Back when the CCFM first began, only about 2,000 markets existed around the country, according to USDA figures. The term “locavore,” meaning a devotee of locally grown foods, didn’t exist yet. Now the U.S. has more than 6,100 markets, and “locavore” was the Oxford University Press’s 2007 word of the year. If McCarthy isn’t a visionary, at least he should be considered a co-author of a dynamic national trend.

McCarthy’s father came from a established local family, but his mother was from London. As with many others in the city’s history, a visit to Mardi Gras ensnared her. McCarthy grew up Uptown, but feeling stifled by the weight of city’s entrenched ways, he decided to go to London for university.
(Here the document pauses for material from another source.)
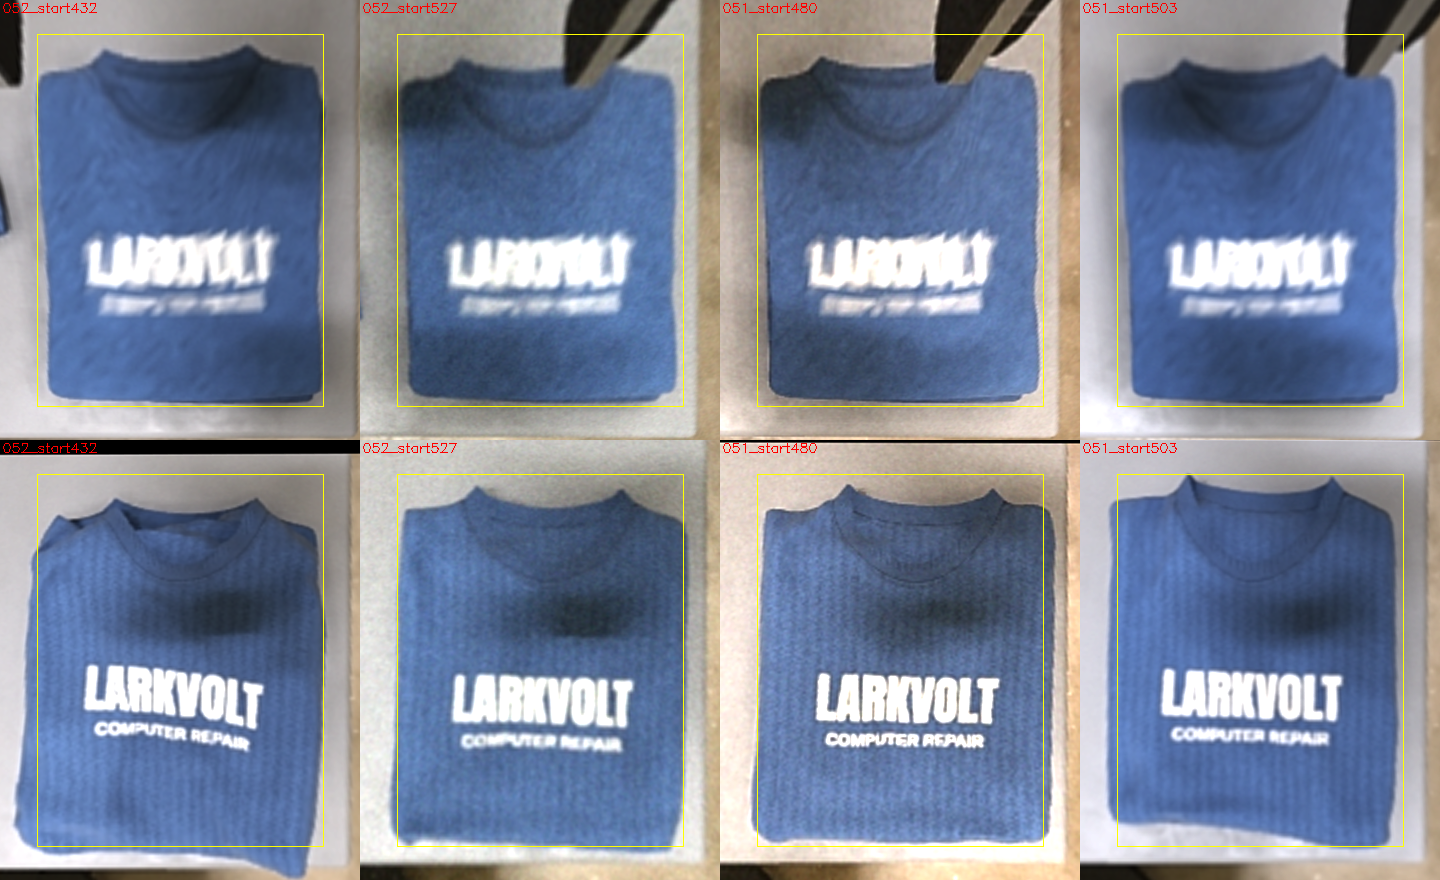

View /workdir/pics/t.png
He studied sustainable third-world development and realized much of the material applied to Louisiana. Focusing on food policy, he returned to New Orleans to finish his thesis but had no intention of sticking around. However, he also became ensnared.

“What was suffocating to me about New Orleans as a child was endearing to me as an adult,” McCarthy says. “I really appreciated the unique sense of place.”

Along the way, he reconnected with Bonnie Goldblum, a friend he’d been in love with since he was 12; she had also left and returned. They shared the same passion for food and New Orleans and eventually married. Today, they have teenage daughter.

“Kids in New Orleans now have a comfort level with uncertainty, because of Katrina but also because of how the world is changing,” he ways. “But in a way New Orleans has always been like that. We make it up as we go along.”